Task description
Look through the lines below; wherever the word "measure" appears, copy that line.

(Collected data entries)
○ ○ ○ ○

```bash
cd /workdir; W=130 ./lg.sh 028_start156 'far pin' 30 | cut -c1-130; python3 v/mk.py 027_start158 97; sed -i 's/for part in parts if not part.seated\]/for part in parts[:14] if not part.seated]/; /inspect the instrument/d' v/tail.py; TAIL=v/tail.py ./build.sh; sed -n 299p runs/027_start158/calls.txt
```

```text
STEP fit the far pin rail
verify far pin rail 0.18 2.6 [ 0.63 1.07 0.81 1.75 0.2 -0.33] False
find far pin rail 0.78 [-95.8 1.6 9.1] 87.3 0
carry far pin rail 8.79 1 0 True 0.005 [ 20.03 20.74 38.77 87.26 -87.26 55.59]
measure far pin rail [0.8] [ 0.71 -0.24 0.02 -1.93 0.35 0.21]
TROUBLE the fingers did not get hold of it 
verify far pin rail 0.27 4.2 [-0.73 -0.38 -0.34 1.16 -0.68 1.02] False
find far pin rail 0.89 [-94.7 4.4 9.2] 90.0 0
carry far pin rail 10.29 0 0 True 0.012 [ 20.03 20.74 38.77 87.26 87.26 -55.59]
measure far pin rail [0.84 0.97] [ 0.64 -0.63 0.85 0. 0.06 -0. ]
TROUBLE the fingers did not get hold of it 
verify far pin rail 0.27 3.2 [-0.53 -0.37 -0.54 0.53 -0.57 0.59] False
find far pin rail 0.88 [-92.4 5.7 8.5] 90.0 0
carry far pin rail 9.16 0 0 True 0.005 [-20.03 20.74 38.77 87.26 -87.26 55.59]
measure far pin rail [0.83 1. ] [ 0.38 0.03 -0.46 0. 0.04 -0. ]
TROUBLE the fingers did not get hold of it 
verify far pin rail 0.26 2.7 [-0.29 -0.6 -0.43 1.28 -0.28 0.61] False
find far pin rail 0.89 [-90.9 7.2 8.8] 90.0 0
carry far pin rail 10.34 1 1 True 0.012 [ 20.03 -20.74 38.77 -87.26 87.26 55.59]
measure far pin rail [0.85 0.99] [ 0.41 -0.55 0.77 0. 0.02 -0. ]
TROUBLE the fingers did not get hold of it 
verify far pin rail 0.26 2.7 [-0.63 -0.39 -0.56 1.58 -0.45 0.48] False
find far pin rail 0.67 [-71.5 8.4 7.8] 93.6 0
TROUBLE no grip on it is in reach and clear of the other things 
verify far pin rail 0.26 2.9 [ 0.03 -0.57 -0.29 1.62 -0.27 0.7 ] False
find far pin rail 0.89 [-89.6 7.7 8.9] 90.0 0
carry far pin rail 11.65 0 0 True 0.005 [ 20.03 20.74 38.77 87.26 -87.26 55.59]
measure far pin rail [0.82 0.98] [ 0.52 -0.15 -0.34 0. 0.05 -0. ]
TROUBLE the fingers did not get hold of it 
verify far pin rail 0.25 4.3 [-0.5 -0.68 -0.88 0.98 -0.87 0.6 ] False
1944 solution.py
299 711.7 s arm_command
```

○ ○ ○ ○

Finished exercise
measure far pin rail [0.8] [ 0.71 -0.24 0.02 -1.93 0.35 0.21]
measure far pin rail [0.84 0.97] [ 0.64 -0.63 0.85 0. 0.06 -0. ]
measure far pin rail [0.83 1. ] [ 0.38 0.03 -0.46 0. 0.04 -0. ]
measure far pin rail [0.85 0.99] [ 0.41 -0.55 0.77 0. 0.02 -0. ]
measure far pin rail [0.82 0.98] [ 0.52 -0.15 -0.34 0. 0.05 -0. ]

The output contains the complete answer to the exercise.